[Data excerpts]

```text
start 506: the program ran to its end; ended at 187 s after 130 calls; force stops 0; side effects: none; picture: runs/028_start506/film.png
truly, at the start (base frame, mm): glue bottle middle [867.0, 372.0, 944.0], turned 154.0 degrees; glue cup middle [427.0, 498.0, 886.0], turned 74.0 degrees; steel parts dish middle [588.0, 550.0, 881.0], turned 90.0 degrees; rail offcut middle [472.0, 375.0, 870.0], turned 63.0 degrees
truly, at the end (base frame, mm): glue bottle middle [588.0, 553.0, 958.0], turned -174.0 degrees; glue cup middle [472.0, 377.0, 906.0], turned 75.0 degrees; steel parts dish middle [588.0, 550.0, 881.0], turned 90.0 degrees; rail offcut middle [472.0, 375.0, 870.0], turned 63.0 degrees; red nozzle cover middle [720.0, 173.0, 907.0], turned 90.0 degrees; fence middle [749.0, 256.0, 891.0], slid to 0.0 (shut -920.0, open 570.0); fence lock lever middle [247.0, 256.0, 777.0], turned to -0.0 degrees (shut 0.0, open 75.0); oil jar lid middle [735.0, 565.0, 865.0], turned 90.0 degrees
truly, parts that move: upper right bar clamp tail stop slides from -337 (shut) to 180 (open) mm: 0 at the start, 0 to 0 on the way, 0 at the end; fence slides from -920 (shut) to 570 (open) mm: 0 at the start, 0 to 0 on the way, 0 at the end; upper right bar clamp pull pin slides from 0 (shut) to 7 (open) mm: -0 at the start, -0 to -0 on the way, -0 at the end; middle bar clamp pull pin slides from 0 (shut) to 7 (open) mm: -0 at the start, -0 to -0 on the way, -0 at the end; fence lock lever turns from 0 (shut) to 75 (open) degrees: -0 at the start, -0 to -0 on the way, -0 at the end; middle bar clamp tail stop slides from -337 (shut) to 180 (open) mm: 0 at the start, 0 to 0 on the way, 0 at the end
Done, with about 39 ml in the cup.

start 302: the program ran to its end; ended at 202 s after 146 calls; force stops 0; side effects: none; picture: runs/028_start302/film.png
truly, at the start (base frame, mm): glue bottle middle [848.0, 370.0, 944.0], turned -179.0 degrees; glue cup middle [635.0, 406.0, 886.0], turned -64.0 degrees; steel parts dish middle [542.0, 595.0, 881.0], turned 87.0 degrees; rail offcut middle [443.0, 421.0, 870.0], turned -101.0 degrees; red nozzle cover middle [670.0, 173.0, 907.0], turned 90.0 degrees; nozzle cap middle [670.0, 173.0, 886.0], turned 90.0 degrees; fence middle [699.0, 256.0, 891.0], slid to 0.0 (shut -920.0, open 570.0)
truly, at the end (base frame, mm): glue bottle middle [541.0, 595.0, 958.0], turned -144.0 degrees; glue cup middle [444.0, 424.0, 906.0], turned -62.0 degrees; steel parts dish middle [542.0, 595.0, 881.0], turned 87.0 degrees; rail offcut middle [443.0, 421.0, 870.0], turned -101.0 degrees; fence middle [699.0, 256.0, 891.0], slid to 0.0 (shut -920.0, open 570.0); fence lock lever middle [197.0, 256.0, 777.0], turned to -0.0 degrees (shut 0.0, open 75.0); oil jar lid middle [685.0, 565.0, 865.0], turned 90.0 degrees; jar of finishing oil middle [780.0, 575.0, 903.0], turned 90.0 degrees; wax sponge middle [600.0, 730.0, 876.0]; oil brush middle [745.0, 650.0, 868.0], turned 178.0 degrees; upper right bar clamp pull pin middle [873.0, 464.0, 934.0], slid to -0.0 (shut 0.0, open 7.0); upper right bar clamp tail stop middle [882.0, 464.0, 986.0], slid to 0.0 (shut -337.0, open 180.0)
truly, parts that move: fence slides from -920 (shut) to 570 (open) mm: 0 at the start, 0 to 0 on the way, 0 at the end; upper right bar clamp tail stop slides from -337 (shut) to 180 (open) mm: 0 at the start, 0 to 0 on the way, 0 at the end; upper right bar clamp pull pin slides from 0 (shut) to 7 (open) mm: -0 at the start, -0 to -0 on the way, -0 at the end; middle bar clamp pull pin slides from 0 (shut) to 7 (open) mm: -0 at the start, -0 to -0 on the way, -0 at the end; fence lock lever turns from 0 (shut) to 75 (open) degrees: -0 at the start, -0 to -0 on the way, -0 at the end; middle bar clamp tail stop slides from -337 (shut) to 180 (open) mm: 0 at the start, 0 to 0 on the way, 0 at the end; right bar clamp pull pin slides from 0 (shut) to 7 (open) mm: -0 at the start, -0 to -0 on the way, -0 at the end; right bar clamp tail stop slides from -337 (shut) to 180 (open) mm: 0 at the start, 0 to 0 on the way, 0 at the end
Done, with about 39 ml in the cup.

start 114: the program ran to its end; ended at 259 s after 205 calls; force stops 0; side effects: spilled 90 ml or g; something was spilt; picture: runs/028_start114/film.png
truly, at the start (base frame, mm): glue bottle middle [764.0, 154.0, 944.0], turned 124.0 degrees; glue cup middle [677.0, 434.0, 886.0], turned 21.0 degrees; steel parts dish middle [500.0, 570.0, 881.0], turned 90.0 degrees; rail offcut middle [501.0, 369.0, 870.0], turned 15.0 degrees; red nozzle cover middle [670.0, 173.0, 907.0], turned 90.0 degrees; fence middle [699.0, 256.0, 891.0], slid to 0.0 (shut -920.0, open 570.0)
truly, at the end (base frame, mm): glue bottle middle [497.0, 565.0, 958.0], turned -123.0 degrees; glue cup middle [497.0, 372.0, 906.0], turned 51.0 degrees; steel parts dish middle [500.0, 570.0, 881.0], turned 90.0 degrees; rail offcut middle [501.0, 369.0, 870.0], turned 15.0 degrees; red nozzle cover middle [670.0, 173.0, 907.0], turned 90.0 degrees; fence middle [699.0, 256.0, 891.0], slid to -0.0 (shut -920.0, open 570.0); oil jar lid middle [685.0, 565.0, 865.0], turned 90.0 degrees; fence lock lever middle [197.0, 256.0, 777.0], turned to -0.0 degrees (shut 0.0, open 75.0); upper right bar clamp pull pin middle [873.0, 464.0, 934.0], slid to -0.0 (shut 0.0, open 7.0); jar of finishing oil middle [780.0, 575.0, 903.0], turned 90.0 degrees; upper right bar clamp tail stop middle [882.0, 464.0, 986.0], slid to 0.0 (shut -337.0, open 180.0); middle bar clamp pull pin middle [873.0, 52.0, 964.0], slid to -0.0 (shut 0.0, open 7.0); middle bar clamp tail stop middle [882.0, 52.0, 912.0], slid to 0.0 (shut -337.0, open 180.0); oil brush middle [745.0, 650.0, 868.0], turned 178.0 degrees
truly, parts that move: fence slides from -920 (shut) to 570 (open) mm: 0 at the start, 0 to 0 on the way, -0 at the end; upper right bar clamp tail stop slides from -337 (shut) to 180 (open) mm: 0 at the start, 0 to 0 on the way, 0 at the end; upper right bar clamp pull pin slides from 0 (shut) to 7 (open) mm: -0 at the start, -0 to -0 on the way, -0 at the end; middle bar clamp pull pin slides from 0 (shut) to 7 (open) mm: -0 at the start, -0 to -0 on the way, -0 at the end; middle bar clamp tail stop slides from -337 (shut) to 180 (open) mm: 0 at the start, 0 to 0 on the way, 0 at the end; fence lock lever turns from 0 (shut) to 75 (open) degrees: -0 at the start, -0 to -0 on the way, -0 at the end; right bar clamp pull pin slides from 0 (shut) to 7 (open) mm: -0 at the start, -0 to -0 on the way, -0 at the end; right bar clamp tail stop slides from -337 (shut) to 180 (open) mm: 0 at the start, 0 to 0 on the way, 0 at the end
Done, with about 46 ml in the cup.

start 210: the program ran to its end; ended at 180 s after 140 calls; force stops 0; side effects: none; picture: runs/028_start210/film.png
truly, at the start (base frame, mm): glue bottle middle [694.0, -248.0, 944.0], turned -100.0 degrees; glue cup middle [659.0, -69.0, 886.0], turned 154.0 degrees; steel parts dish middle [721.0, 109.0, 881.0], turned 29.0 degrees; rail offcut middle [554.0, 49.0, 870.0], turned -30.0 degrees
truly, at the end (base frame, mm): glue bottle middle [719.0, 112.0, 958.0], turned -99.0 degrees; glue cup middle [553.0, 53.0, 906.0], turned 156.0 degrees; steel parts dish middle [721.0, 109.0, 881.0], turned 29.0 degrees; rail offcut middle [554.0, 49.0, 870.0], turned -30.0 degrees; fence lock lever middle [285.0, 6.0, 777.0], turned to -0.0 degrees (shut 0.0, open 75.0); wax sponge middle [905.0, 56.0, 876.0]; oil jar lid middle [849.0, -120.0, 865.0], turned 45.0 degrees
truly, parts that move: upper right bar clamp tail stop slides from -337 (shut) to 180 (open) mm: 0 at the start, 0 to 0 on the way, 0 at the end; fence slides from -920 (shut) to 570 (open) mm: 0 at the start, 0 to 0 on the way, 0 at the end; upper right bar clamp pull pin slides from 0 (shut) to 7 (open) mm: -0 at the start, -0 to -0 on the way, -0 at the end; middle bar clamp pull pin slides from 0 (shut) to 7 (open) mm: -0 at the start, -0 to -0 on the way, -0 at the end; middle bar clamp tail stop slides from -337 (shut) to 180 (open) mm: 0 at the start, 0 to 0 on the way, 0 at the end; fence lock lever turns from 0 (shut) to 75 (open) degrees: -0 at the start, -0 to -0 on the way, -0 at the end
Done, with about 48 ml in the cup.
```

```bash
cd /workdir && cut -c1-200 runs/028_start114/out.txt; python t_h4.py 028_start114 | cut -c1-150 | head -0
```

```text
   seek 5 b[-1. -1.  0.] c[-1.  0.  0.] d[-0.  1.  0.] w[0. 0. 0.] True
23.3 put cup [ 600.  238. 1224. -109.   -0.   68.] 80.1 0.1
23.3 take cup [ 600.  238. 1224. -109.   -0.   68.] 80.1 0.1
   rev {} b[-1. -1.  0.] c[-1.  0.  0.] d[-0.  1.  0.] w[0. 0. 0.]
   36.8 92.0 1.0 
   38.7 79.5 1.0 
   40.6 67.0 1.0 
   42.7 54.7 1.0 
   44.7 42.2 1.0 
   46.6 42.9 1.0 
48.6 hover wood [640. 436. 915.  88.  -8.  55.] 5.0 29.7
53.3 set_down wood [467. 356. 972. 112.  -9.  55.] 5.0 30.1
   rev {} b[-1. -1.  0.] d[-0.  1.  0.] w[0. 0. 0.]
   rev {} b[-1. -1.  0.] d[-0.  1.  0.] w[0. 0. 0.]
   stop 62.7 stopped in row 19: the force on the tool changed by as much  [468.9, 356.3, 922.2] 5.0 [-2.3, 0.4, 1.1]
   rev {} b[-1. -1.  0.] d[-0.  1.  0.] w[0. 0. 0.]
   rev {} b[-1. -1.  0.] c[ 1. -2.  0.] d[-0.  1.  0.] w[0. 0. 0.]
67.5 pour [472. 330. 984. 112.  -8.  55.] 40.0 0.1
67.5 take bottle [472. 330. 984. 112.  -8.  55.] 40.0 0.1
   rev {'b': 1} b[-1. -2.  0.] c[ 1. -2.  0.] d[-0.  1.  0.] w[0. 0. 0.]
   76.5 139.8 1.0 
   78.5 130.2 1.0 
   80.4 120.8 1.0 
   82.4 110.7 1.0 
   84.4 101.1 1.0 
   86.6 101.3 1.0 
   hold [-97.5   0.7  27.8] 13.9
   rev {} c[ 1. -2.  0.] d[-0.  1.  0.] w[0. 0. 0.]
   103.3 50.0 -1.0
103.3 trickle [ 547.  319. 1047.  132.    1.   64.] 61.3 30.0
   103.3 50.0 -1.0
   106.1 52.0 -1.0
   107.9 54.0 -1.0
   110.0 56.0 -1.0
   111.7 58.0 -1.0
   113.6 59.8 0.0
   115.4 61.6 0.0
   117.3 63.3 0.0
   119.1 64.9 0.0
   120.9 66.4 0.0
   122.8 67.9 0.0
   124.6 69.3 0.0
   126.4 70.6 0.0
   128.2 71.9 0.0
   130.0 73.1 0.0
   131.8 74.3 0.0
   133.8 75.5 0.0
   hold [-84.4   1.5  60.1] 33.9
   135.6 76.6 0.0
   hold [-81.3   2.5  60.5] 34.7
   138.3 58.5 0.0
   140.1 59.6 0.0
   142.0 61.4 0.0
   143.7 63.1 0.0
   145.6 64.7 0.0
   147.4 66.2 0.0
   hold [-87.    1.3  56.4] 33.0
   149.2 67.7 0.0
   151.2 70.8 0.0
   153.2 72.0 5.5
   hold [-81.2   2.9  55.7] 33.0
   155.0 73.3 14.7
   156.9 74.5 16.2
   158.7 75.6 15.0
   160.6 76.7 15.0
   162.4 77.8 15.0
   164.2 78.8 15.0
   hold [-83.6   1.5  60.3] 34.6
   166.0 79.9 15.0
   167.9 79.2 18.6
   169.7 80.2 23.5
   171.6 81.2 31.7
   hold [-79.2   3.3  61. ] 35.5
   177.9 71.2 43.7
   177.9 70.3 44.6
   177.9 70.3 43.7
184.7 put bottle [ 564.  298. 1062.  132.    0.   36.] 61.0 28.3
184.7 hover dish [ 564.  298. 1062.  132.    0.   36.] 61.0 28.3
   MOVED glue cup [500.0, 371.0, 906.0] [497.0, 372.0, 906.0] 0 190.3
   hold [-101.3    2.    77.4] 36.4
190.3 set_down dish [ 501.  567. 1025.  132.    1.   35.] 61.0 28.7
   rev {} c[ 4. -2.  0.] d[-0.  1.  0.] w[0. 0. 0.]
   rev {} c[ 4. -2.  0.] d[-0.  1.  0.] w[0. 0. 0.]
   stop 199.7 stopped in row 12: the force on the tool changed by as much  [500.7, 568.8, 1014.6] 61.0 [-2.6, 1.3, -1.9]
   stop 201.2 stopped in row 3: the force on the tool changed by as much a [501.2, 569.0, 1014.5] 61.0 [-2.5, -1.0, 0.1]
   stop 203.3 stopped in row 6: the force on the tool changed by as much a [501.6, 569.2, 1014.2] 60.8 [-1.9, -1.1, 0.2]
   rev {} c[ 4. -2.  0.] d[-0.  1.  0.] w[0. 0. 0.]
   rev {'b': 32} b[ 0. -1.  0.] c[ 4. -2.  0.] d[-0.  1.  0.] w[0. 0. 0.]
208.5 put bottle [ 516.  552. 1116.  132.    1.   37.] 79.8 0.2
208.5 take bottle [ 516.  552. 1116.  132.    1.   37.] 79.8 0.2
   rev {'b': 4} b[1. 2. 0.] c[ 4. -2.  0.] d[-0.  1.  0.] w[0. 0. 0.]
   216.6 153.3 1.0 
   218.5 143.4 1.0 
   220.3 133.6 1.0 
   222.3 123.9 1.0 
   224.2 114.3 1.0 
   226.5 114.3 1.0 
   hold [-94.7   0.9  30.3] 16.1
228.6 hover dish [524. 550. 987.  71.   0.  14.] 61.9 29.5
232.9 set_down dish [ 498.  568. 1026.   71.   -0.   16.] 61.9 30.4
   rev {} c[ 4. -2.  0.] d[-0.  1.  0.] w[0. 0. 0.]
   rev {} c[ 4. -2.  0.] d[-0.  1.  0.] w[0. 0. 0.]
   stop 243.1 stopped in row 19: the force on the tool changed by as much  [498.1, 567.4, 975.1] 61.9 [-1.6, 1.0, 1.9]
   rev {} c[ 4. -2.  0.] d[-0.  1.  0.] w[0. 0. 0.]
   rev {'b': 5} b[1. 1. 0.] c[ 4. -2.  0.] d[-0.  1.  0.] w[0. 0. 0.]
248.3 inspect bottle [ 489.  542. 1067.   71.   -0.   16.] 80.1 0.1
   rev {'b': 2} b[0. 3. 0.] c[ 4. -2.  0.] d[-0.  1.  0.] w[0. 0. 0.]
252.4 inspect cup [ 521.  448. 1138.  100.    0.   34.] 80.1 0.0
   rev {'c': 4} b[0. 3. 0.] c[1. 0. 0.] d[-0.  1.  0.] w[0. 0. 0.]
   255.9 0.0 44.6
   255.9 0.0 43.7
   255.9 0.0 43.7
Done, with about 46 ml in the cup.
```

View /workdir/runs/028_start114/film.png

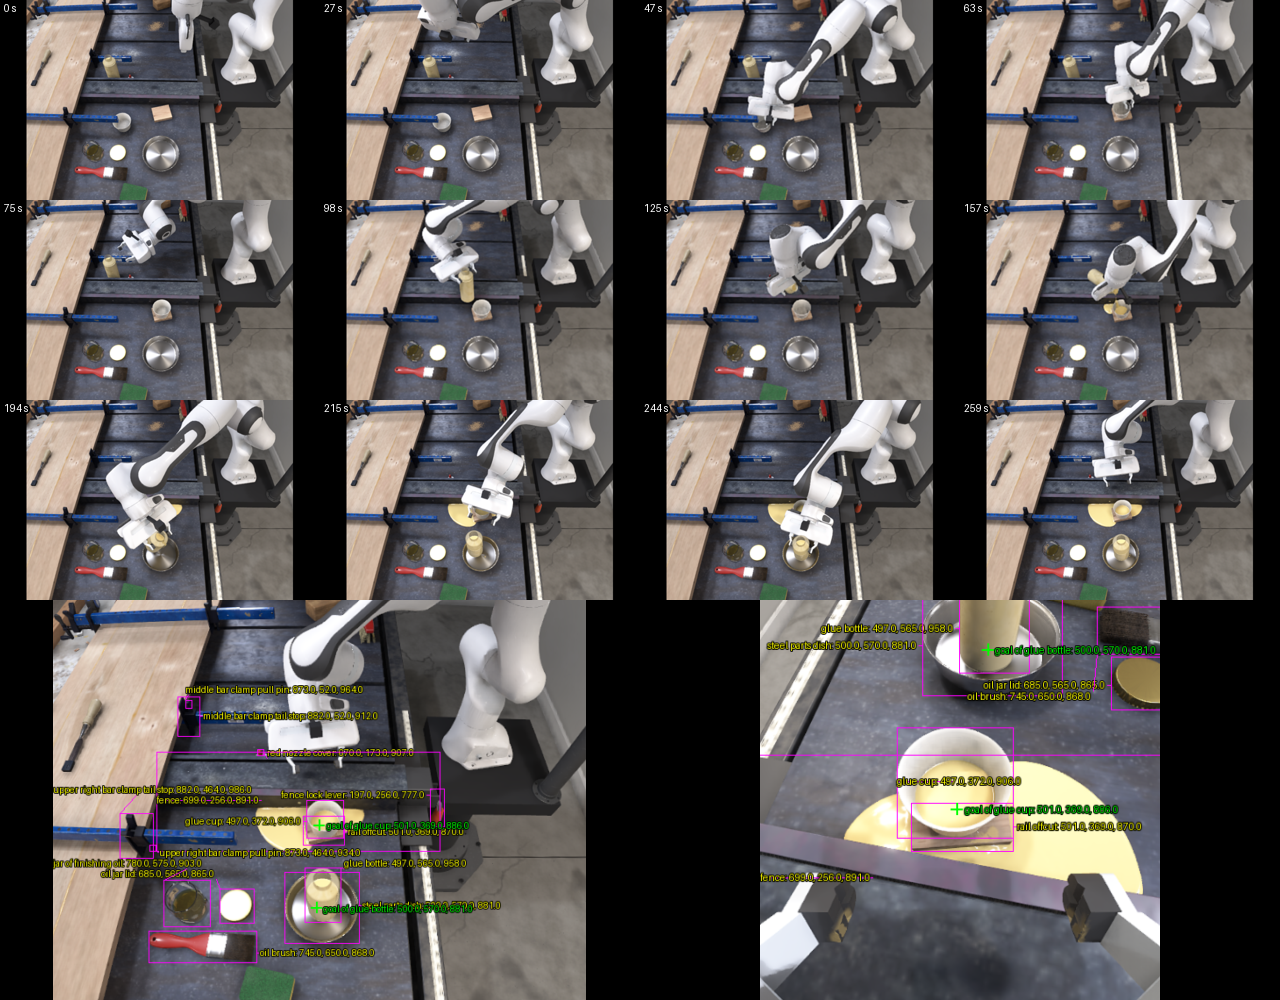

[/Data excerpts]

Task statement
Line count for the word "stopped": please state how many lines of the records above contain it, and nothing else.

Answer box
5